- Hans Weber
- December 9, 2022
Beer will drastically get more expensive
Czechs must prepare for another sharp increase in the price of beer. According to the president of ČMSMP, Michal Voldřich, the higher costs of energy and raw materials needed to produce beer, such as malt and hops, will be reflected in the price for consumers.
“The expectation that prices will rise by 10 percent by June is confirmed,” Voldřich said.
Most breweries have already increased prices during the spring, with a pint of pilsner typically selling for around CZK 50 and even the cheapest beers in microbreweries exceeding that price.

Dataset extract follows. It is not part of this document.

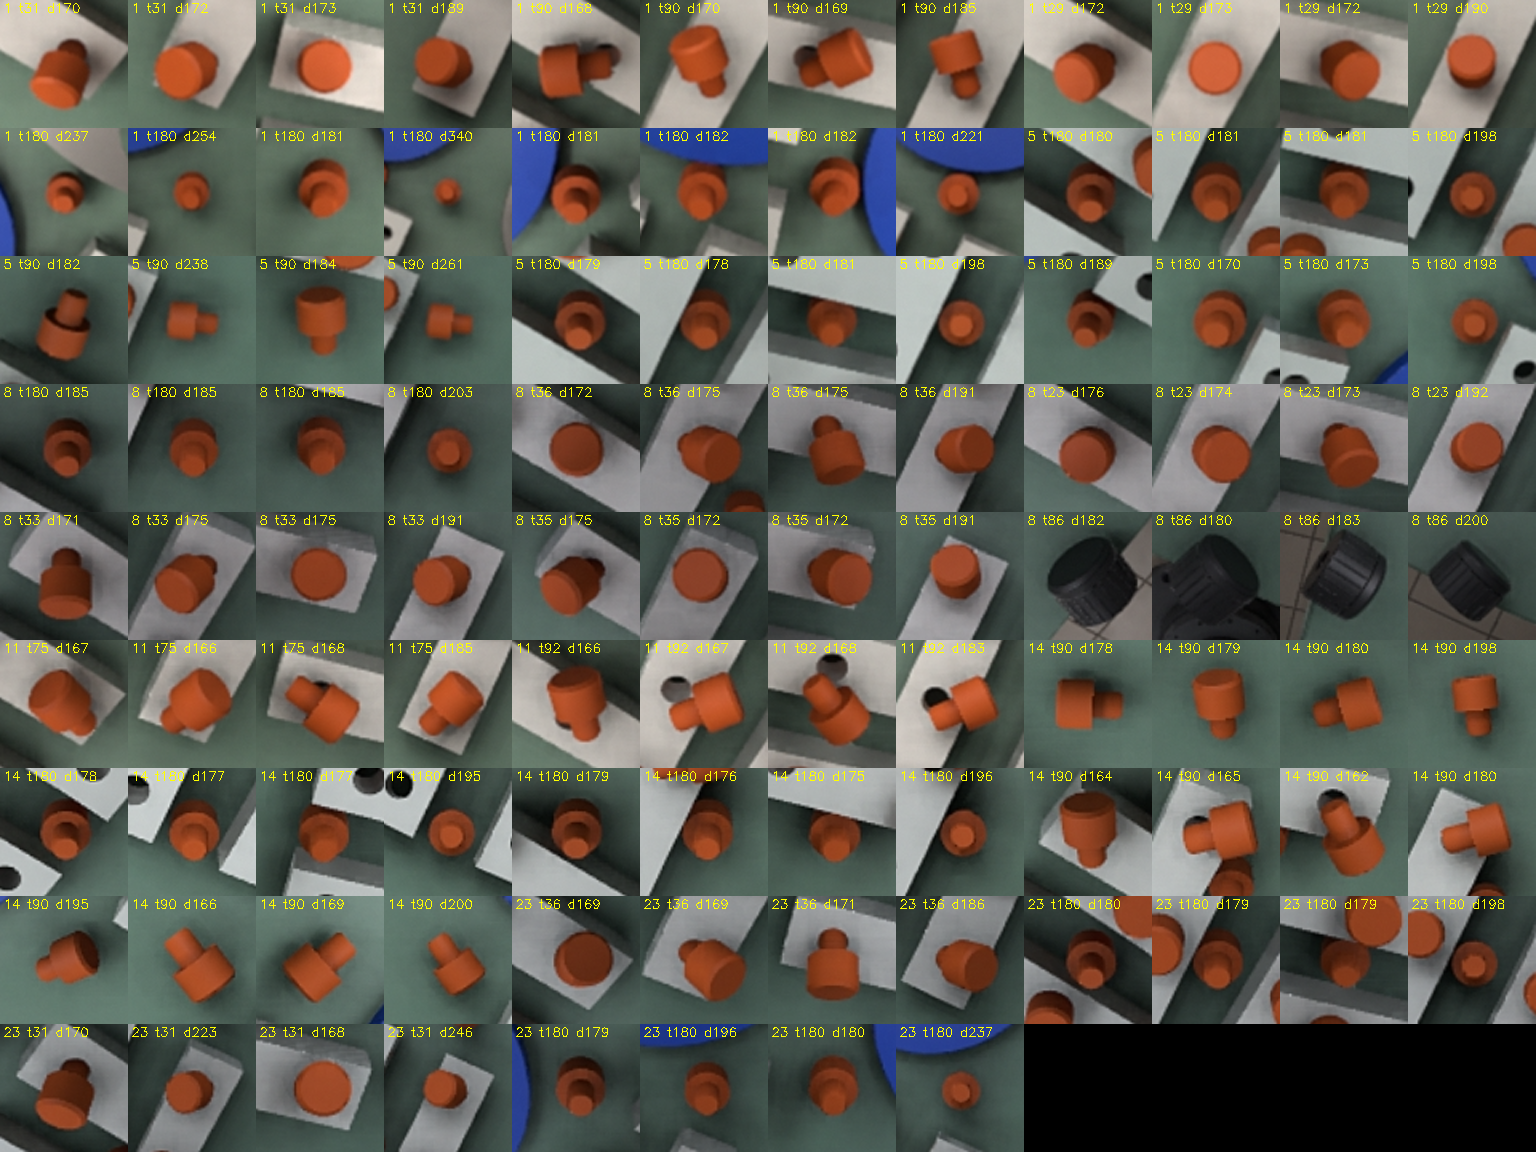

Further price increases can be expected at the end of the summer when many breweries will have to accept less favorable tariffs when their contracts with energy suppliers expire and, at the same time, start brewing beer from this year’s harvest.
These will also be considerably more expensive as farmers’ input costs have risen.
One of the essential items, alongside energy and fuel, is fertilizer. Therefore, farmers have fertilized less this year, according to the ČMSMP chief.
In addition, if the current drought persisted, the harvest of malting barley and hops would be significantly smaller, which would also be reflected in prices. Overall, the harvest could be up to a third lower than last year.
The Czech-Moravian Association of Microbreweries does not want to estimate how much the price of beer for the final consumer could increase. “For example, the price of malt could rise by up to twice as much, from which the price of beer can be inferred to some extent,” Voldřich said.
Neither the large breweries nor the Czech Association of Breweries and Maltsters, which brings them together, comment on the expected beer prices nor reveal their business strategy. Unofficially, however, even their representatives admit that the assumptions of the ČMSMP are realistic.
The impact of the coronavirus pandemic also hit small brewers before the energy crisis. Some thirty out of five hundred enterprises closed down during the crisis.
The head of the microbrewery association expects that other microbreweries are yet to be affected by the effects of the pandemic.